コロナで子どもたちの絵が変わった 新百合ヶ丘の絵画教室 驚く指導者「小さな子でも世の中の危機感が分かるのか」

安田栄治 (2020年8月11日付 東京新聞朝刊)

アトリエ一番坂で油絵の制作に取り組む子どもたち

 いったん落ち着いたかに見えた新型コロナウイルスの感染が急激に広がっています。影響は長期化し、先行きは見えず、世の中に暗い影を落としています。こんな時だからこそ、沈みがちな心を奮い立て地域を明るく照らす人々を紹介します。

1977年創設、これまでに1000人超の子を指導

 ビルが立ち並ぶ街並み。その上空から1頭、また1頭と竜が舞い降りる−。11歳の少女が竜と街をモチーフにした油絵の制作に取り組んでいる。

 少女が読んできた小説の中では、竜は恐ろしく怖い存在とされることが多い。だが、人気アニメ映画で、人間を助けるヒーローとして描かれた竜を見た。新型コロナウイルスの恐怖におびえる街を4頭の竜が守るところを表現しよう、と少女は考えた。

 川崎市麻生区の小田急線新百合ヶ丘駅前。マプレ専門店街にある絵画教室「アトリエ一番坂」には、幼児から大人まで約50人が通う。主宰する舘岡豊照(たておかとよてる)さん(75)と妻の悦子さん(72)は1977年の創設以来、1000人を超える子どもを指導してきた。コロナ禍で子どもたちに生じた大きな変化には、型にはめず自由な発想を重んじてきた2人でさえも、驚きを隠せない。

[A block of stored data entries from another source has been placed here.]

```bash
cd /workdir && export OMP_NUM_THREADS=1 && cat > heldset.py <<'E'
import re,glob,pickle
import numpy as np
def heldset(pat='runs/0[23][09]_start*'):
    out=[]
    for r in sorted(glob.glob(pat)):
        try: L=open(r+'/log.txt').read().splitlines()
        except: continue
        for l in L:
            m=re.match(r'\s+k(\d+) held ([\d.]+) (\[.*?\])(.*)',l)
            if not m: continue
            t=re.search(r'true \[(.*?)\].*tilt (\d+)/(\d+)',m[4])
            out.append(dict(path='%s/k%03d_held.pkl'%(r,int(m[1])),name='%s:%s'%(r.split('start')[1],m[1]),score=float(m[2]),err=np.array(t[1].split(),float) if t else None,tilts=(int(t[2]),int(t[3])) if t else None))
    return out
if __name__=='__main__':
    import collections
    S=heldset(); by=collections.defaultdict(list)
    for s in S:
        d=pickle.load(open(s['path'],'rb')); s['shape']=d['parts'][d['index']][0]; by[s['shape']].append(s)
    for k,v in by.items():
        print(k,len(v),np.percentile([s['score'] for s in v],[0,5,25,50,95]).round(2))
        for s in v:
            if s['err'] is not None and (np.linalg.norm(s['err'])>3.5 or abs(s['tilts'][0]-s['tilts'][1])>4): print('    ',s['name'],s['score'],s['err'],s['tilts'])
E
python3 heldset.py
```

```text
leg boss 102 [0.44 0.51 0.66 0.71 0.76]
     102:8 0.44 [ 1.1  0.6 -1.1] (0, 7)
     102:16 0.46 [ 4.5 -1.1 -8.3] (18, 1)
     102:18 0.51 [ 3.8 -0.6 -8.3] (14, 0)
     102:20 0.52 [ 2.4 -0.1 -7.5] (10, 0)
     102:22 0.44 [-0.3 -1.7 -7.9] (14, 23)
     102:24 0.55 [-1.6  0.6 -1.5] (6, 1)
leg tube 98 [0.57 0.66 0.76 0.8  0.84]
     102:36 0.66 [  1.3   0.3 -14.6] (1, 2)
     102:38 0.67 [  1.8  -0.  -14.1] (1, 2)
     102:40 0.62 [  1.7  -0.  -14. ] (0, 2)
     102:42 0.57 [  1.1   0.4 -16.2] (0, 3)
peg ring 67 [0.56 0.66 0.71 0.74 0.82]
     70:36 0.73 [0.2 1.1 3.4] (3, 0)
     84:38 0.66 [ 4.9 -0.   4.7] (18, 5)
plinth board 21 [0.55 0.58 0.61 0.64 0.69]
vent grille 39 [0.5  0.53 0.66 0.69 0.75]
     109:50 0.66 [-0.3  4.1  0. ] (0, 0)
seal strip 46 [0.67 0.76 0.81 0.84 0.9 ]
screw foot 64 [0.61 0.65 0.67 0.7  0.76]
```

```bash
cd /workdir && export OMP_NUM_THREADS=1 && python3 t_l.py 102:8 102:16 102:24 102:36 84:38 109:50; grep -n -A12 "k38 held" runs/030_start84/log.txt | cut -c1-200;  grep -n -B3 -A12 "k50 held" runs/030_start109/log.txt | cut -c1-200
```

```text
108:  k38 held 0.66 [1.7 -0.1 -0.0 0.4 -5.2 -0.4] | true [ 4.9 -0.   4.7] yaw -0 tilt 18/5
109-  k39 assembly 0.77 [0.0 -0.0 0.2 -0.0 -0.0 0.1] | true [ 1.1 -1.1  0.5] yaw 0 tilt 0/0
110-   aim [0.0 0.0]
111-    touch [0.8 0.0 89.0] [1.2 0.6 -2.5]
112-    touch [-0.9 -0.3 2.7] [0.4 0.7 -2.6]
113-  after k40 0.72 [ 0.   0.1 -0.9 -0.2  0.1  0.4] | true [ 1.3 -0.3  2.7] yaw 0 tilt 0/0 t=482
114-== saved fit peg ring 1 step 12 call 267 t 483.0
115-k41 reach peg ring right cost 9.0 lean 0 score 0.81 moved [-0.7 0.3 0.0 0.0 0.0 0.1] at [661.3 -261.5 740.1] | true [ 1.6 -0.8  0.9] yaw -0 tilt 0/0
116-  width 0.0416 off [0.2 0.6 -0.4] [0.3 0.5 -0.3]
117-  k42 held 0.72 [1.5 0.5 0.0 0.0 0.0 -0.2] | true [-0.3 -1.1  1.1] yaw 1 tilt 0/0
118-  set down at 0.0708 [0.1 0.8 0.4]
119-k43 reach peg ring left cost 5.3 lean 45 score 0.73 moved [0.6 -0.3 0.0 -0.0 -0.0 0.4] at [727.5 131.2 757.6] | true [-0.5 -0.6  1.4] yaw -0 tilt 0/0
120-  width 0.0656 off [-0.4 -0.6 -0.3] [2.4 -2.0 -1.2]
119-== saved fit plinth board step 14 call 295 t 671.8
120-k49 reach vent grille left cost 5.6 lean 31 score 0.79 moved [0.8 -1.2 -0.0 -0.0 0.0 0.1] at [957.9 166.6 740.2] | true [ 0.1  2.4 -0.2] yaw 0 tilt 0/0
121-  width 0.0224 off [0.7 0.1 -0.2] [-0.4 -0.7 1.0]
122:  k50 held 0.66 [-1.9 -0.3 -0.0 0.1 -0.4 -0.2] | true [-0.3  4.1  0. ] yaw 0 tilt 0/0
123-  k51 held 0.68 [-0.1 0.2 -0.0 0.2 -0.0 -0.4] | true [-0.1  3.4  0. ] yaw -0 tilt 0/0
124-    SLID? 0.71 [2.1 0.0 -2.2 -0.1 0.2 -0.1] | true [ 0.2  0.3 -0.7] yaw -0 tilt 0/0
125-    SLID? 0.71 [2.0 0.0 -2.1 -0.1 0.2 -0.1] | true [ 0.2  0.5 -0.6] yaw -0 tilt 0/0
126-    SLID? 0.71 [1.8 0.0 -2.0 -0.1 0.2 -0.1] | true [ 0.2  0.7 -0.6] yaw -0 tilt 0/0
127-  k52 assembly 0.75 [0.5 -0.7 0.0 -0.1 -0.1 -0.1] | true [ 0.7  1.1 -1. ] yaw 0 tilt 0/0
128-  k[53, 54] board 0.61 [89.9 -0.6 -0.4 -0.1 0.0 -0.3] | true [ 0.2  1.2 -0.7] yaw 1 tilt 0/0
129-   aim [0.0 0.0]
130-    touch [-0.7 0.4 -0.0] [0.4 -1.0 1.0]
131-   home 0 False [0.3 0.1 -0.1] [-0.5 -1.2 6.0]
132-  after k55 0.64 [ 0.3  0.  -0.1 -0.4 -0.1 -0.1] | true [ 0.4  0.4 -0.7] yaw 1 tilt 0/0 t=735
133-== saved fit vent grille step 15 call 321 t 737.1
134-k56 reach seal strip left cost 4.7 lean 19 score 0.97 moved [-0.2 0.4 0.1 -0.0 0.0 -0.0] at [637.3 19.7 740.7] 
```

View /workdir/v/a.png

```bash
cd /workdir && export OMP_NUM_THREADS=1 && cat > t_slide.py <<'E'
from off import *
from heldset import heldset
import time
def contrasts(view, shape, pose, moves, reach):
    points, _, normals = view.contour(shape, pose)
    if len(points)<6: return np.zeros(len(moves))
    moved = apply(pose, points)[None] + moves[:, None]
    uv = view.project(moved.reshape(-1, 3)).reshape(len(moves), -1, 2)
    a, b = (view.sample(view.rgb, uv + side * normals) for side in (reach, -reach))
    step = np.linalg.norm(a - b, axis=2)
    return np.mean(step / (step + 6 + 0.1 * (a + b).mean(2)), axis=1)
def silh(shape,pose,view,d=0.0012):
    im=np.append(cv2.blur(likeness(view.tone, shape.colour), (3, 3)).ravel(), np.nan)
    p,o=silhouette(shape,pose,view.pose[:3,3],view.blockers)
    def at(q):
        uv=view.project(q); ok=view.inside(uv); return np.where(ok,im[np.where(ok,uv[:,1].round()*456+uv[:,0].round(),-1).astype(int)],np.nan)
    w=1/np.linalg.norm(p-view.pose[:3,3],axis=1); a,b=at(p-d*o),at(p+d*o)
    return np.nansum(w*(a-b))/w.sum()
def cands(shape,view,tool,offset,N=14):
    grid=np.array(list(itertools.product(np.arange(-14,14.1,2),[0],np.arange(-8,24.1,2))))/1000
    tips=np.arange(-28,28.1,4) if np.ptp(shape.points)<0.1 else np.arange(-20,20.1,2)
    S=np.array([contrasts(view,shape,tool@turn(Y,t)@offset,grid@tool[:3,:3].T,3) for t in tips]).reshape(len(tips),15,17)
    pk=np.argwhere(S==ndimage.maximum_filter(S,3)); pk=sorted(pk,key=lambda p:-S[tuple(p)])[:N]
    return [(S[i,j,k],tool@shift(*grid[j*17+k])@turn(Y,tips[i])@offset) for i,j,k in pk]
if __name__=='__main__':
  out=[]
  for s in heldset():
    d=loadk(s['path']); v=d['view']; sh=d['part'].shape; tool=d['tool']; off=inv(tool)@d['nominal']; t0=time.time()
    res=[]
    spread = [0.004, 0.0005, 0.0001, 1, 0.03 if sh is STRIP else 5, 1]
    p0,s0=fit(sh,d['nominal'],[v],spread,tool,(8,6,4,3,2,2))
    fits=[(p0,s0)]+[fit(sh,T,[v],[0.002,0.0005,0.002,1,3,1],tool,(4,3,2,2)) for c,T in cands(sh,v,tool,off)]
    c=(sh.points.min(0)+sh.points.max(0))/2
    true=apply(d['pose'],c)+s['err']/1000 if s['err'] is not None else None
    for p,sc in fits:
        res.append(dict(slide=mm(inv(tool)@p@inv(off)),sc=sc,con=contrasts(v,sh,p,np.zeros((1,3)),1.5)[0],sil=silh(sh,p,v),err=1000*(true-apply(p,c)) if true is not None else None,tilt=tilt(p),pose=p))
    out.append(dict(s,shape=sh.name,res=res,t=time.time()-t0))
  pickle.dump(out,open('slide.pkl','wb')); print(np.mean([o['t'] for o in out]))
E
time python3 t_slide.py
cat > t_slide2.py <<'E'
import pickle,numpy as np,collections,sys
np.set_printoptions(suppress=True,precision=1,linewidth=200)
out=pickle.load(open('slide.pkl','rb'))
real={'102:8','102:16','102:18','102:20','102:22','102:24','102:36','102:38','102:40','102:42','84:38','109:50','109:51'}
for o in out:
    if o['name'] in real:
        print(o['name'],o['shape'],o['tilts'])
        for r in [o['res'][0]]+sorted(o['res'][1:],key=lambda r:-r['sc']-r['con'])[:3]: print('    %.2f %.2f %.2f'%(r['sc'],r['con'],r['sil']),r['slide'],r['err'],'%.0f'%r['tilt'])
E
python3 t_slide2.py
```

 4月の緊急事態宣言から2カ月間は休講。宣言が解除されて再開すると、子どもたちは待ちに待っていたように通って来た。「外出自粛で不自由な生活を強いられ、やりたいことも我慢するしかなかったからでしょう」とみる舘岡さん。気が付いたのは、子どもたちの顔つきの変化だ。

「今感じているものを形に残そう、という顔つき」

 舘岡さんは「小さな子でも世の中の危機感が分かるのか、今感じているものを形に残そうという顔つき。一筆一筆に力がこもり、その気持ちが絵にも表れている」と言葉に力を込める。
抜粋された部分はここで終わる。